A Procuradoria de Prefeitos e o Gaeco (Grupo de Atuação Especial de Combate ao Crime Organizado) cumpriram, na manhã desta terça-feira (09), mandados judiciais de suspensão do exercício do cargo dos secretários municipais de Meio Ambiente e de Finanças de Bagé, na Região da Campanha gaúcha. O responsáveis pelas pastas são Aroldo Quintana e José Otávio Gonçalves, respectivamente.

A decisão, solicitada pelo MP (Ministério Público) em virtude de investigações de irregularidades licitatórias, tem validade de 180 dias. Nesse período, os dois também não poderão frequentar a prefeitura.

Também foram suspensas as atividades econômicas de três empresas, bem como os contratos que elas mantêm com a prefeitura.

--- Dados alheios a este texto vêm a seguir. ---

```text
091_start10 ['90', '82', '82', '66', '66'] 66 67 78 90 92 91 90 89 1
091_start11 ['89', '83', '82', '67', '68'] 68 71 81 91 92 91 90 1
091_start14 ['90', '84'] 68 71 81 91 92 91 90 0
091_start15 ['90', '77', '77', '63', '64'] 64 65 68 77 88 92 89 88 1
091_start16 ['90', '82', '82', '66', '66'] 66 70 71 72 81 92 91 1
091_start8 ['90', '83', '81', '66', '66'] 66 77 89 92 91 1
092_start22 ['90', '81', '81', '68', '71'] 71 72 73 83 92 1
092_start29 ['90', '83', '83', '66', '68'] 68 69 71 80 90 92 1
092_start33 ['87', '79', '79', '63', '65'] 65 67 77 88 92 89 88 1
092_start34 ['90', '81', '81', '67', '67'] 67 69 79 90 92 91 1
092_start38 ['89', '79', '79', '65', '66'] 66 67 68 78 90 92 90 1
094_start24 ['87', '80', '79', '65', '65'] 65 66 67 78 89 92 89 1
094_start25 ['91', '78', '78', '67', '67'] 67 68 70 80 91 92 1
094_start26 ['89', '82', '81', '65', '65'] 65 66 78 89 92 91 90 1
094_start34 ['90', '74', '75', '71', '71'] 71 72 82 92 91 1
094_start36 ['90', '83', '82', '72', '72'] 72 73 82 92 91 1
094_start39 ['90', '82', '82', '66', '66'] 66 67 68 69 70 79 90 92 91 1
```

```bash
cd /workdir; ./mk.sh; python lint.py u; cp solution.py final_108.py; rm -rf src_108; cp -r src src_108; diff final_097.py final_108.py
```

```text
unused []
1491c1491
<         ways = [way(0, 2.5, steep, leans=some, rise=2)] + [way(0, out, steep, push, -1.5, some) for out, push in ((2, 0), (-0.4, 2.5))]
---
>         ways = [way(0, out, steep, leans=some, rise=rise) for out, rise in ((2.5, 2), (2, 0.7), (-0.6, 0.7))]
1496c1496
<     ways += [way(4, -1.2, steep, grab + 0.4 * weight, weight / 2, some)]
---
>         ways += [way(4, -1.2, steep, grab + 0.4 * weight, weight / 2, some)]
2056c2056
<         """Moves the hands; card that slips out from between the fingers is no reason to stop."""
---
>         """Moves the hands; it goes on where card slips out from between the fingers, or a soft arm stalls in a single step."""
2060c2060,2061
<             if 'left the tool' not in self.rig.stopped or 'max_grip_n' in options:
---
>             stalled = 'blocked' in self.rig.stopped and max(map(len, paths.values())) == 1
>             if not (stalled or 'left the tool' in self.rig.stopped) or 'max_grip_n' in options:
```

No caso do serviço de coleta de resíduos sólidos, foi dado o prazo de 30 dias antes da cessação das atividades para que não sejam interrompidas antes de nova contratação.

Também foram cumpridos mandados de busca e apreensão em dez residências, nas sedes das duas empresas investigadas e em quatro repartições municipais. As investigações iniciaram a partir do projeto O MP Está de Olho, do Centro de Apoio de Proteção do Patrimônio Público, a respeito das contratações de recolhimento de lixo.

Foram identificados indícios de irregularidades nas contratações da prefeitura de Bagé realizadas a partir de 2017 por meio de dispensas de licitação, fracionamentos e pagamentos em duplicidade, sem prévio empenho ou mesmo sem contrato, para beneficiar as empresas de três suspeitos, de acordo com informações do Ministério Público.

Um dos contratos irregulares teria sido feito para a prestação de serviço de coleta de resíduos sólidos, a partir de seleção com dispensa ilegal de licitação e direcionamento, para uma empresa que não possuía experiência no ramo.

O Laboratório de Lavagem de Dinheiro do MP detectou irregularidades na contratação para a coleta de lixo na cidade de Bagé. Há suspeita de superfaturamento tanto para esse serviço quanto para a copeiragem, higienização e desinfecção de postos de saúde, cujas atividades eram realizadas por outra empresa suspeita, de acordo com o MP. Os trabalhos têm o apoio do TCE (Tribunal de Contas do Estado), da Brigada Militar e da Polícia Civil.



 

Herveiras

Acatando agravo de instrumento interposto pelo MP, a Segunda Câmara Cível do TJ-RS (Tribunal de Justiça do Rio Grande do Sul) reformou decisão de primeiro grau e determinou o afastamento do prefeito de Herveiras, Paulo Nardeli Grassel (MDB), por perseguição política a servidores.

Conforme ação civil pública ajuizada pelo MP em 4 de setembro, o prefeito e o ex-secretário municipal de Educação José Luiz Grassel, irmão dele, “transferiram professores de escolas municipais sem a devida motivação dos atos, em afronta aos princípios da administração pública”.